Orange Alert

PSC Workshops

Environmental Storytelling Series Thomas Gant

Public Scholarship Certificate (PSC) workshop series provides opportunities to work with scholars, teachers, and community partners committed to publicly engaged work. Attendance in these workshops prepares participants with theoretical and methodological tools fundamental for pursuing successful publicly engaged projects.

PSC workshop dates and times are announced via the PSC listserv as well as the EHN and Graduate School calendars. At least one core PSC workshop from the list below will be offered each semester, and a number of additional workshops and events will be designated for PSC credit each semester.

Core Workshops

  • Publicly Engaged Research Methods & Ethics

This workshop aids participants in establishing and defining their research methodologies and ethics when working in community settings. Workshop leaders will discuss how their methodologies have contributed to the work they conduct, and how these frameworks both limit and expand what is possible with community partners. Speakers will outline how their research ethics developed across projects as well as facilitate activities to equip participants with the tools necessary to (re)evaluate their own ethics as their scholarship progresses.

  • Engaged Teaching

This seminar explores strategies for bringing publicly engaged scholarship and methods into the classroom.
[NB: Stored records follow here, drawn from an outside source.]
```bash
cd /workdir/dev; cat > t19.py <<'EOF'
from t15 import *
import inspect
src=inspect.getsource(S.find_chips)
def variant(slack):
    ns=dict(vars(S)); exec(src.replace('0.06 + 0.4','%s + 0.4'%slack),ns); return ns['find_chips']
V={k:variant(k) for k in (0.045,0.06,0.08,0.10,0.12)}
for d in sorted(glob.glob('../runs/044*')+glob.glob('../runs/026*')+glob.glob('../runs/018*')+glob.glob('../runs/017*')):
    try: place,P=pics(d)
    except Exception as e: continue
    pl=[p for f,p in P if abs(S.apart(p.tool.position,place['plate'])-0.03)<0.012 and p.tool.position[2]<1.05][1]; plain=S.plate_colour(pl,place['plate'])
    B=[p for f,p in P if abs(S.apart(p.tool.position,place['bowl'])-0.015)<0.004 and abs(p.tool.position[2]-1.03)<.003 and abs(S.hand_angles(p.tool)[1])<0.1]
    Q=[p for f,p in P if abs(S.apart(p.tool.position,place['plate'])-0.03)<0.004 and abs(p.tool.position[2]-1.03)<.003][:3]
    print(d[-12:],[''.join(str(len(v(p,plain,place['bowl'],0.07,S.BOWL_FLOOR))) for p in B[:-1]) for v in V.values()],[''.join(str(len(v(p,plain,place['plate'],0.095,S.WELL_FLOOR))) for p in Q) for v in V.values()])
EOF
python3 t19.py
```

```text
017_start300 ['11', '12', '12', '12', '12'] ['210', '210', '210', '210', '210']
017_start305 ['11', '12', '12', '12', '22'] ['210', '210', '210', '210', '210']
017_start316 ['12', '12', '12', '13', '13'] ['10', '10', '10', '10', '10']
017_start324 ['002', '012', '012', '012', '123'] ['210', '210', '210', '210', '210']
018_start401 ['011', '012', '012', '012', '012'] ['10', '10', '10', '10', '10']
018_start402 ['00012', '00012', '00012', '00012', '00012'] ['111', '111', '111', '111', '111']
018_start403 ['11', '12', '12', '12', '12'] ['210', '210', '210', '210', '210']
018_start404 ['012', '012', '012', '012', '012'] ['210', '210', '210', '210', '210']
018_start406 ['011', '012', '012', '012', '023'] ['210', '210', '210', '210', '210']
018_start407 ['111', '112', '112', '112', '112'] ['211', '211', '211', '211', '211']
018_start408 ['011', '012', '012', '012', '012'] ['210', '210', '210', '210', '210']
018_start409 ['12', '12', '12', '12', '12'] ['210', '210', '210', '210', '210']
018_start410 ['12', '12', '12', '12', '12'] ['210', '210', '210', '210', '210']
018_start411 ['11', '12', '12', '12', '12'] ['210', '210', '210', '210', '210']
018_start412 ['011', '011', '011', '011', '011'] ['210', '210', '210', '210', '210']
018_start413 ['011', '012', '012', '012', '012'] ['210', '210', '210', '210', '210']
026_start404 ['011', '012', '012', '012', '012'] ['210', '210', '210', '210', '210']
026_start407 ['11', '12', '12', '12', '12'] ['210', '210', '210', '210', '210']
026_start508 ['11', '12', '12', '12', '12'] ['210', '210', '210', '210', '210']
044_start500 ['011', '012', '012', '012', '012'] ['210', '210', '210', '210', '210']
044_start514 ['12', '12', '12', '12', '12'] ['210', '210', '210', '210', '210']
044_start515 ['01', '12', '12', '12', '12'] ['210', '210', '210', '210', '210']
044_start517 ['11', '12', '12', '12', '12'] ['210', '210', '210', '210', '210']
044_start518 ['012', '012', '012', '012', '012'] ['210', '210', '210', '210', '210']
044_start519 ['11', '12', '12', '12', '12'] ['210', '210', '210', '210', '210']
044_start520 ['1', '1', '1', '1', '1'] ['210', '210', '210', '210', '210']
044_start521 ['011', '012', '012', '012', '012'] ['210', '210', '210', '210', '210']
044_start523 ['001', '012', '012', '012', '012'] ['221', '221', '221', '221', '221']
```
Speakers will provide an overview of the processes involved in establishing and maintaining community partnerships, identifying projects that simultaneously serve community partners and move students towards learning goals/outcomes, and creating assignments students will be able to engage beyond the classroom.

  • Communicating with and across Communities

Working with non-academic communities requires academics to learn to communicate in forms outside of traditional academic genres. This seminar emphasizes the importance of cultivating effective community engaged and public facing communications. After providing an overview of potential strategies for demystifying academic data, processes, and jargon, the facilitators provide in-depth perspectives on how they have approached communications across contexts, genres, and media within their own work.

  • Public Engagement & Professional Development

This seminar focuses on how public scholarship can be showcased in job applications for graduate students preparing to enter diverse job markets across and beyond the academy. Hosted by a experienced faculty members and/or community partners, the seminar explores different career pathways available to publicly engaged graduate students. The seminar provides answers to questions such as: How do I present public scholarship as part of my broader professional profile? How do I communicate the value of research bridging academic and public spheres? How do I carve out space in academia to engage in public scholarship? How do I put my scholarly training to use in work beyond the academy?